India, Pakistan Restore Diplomatic Ties  
May 2, 2003 09:33 AM EDT

NEW DELHI, India - India and Pakistan agreed Friday to restore full diplomatic ties and to hold their first talks in almost two years aimed at ending 50 years of war and acrimony. 

The peace overtures involving the nuclear-armed neighbors come ahead of a visit to the region next week by U.S. Deputy Secretary of State Richard Armitage. Secretary of State Colin Powell called the renewed contacts "very, very promising." 

Prime Minister Atal Bihari Vajpayee, 78 and ailing, indicated he would like to leave a legacy of peace between India and Pakistan. 

"This round of talks will be decisive," he said in a speech to India's parliament. "And at least for my life, these will be the last." 

He said he will send an ambassador to Islamabad and restore civil aviation links that were cut last year. Pakistan's foreign minister, Khursheed Kasuri, said Pakistan would also upgrade diplomatic relations. 
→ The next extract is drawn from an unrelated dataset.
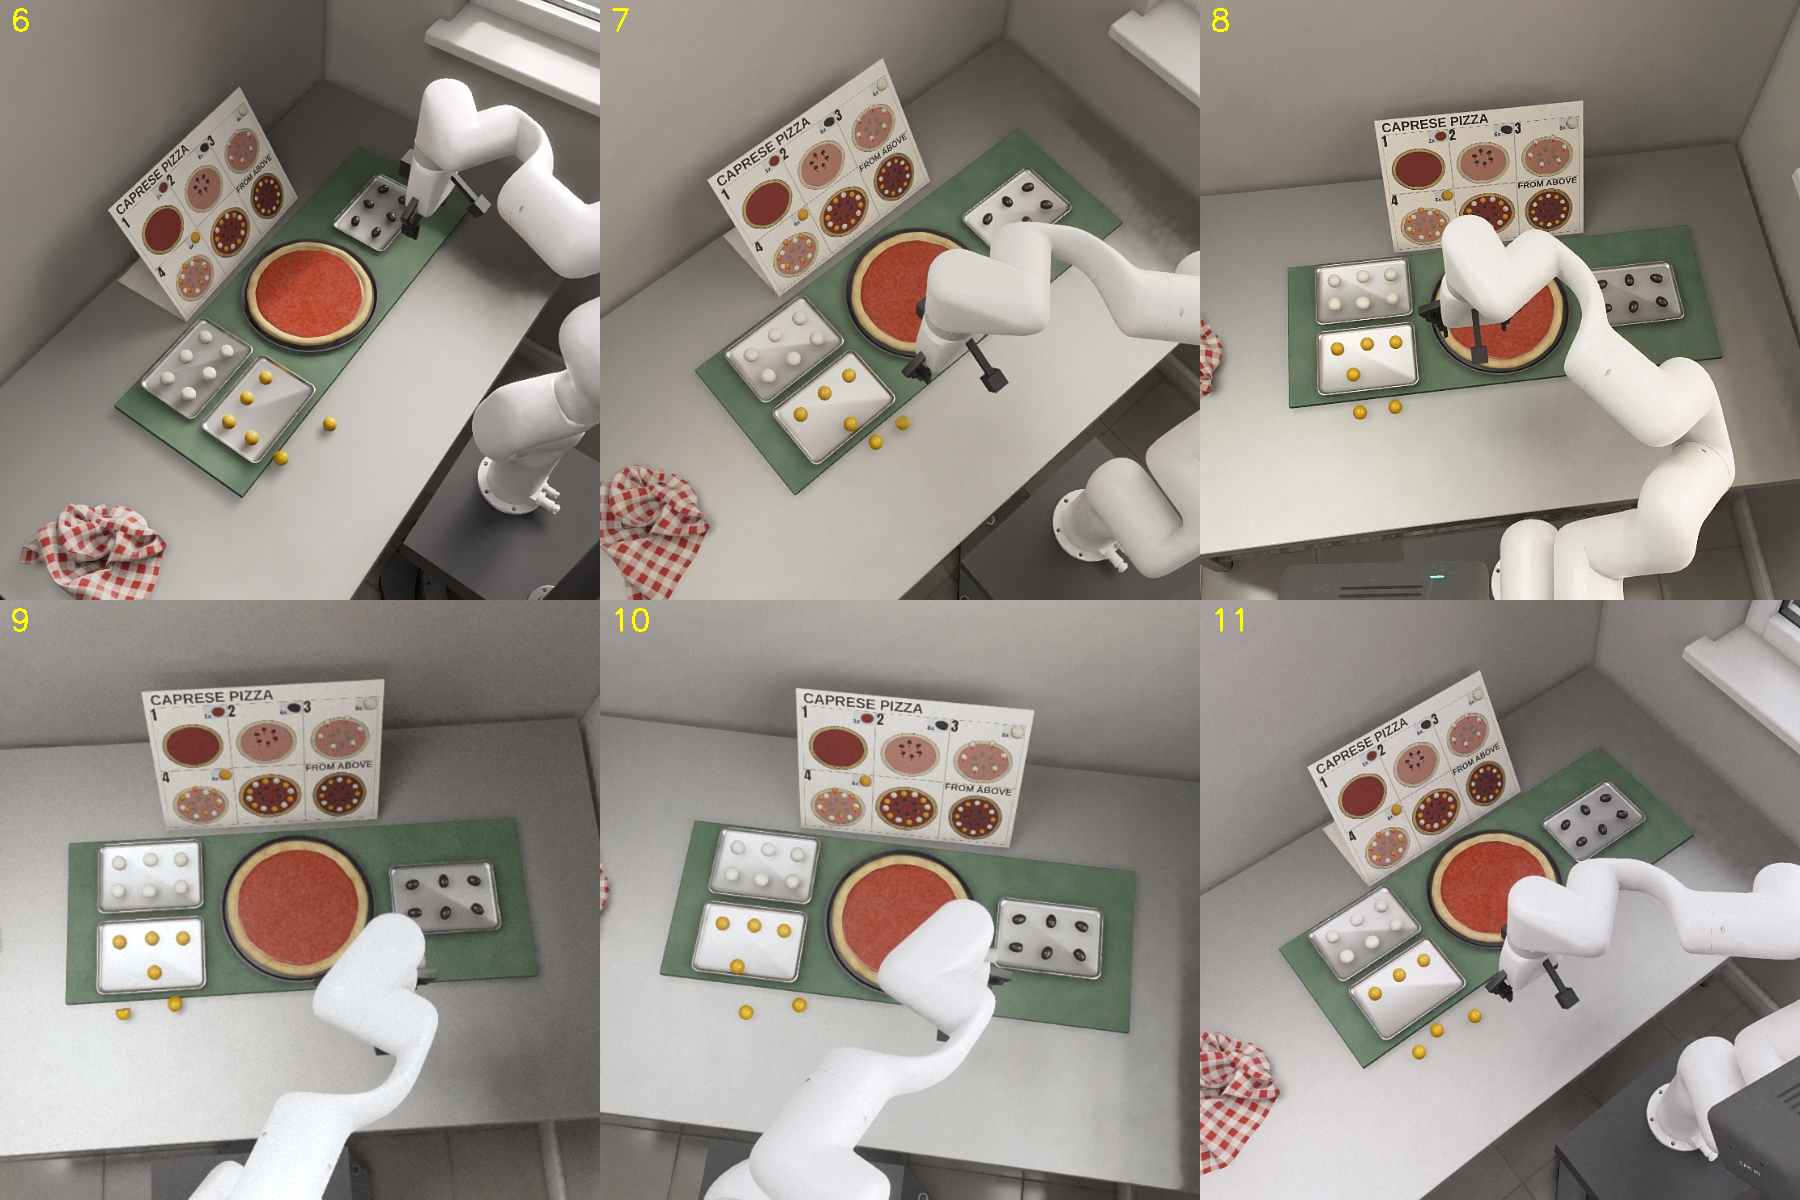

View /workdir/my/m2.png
"We welcome Prime Minister Vajpayee's announcement in Indian Parliament today, including the one relating to the appointment of a high commissioner," Kasuri said in a statement. "Pakistan wants high commissioner (ambassador) level relations with India." 

He said the official reply to Vajpayee's offer of dialogue would come from Pakistan's Prime Minister Zafarullah Khan Jamali. He wouldn't say when Jamali would give the reply or what it would contain. 

Jamali made a similar overture in a phone call Monday to the Indian leader, the first such high-level contact in almost two years. 

Pakistan's Information Minister Sheikh Rashid Ahmed said the talks would be between Vajpayee and Jamali, not with President Gen. Pervez Musharraf, with whom Vajpayee has had acerbic encounters. 

"Soon both prime ministers are going to see each other," Ahmed said in a live interview with New Delhi Television News. 

The two countries went on war footing last year after India blamed Pakistan for an attack by Islamic militants on the Indian Parliament in December 2001. Pakistan denied involvement. Tensions eased after intense diplomacy by the United States and Britain. 

Pakistan and India have been feuding over the divided Kashmir region for decades. They have fought two wars over its ownership. The world community is pressing for peace fearing another confrontation could escalate into a nuclear exchange. 

Last week, Vajpayee conditionally offered talks with Pakistan on the disputed Himalayan region of Kashmir and other issues. Musharraf voiced some reservations but called the offer a sign of improvement. 

"We are committed to the improvement of relations with Pakistan and we are willing to grasp every opportunity for doing so," Vajpayee told Indian lawmakers on Friday. 

A dispute over divided Kashmir is the main source of the friction. Both countries claim Kashmir in its entirety and have fought two wars over the region since their independence from Britain in 1947. 

Vajpayee did not directly answer Parliament members' questions about whether he was changing India's policy of not holding talks with Pakistan until Islamic militants stop crossing the frontier to wage attacks in the Indian-controlled portion of Kashmir and elsewhere in the country. 

India accuses Pakistan of aiding the militants. Pakistan says it only gives the fighters ideological support. 

"This is a new beginning," he said. "We don't want to forget the past, but we don't want to remain slaves of the past." 

Vajpayee said he was trying for "a third time" to make permanent peace with Pakistan. 

In 1999, he traveled to Lahore to meet with then-Pakistani Prime Minister Nawaz Sharif, but a few months later the two nations were involved in what India calls the Kargil War in the mountains of Kashmir. Vajpayee invited Musharraf to talks in the Taj Mahal city of Agra in July 2001. There were no agreements and in December came the Parliament attack. 

The two countries went on war alert, deployed thousands of troops to their frontiers, withdrew their ambassadors and severed air and ground transportation links. 

Analysts say that Vajpayee - unlike hawks within his Cabinet - does not believe that the constant threat of terrorism or war with Pakistan will win votes in India's national elections next year. 

His announcement also puts India in a good position for receiving Armitage. India has traditionally preferred to portray itself as being reasonable in the dispute with Pakistan, a key U.S. ally in the war on international terrorism. 

"Terrorism is continuing. Anything can happen anytime. So should I not have extended the hand of friendship?" Vajpayee said. "We want to give another chance to peace, and with self-respect, not with weakness." 

Both Indian and Pakistani officials suggested that Armitage's impending visit gave an impetus to the rapprochement as both governments want to present a sympathetic image to the world's superpower. 

"I hope that these first steps are just that - first steps, on the way to finding a way for the difficulties that existed between these two nations," Powell said while traveling in Albania.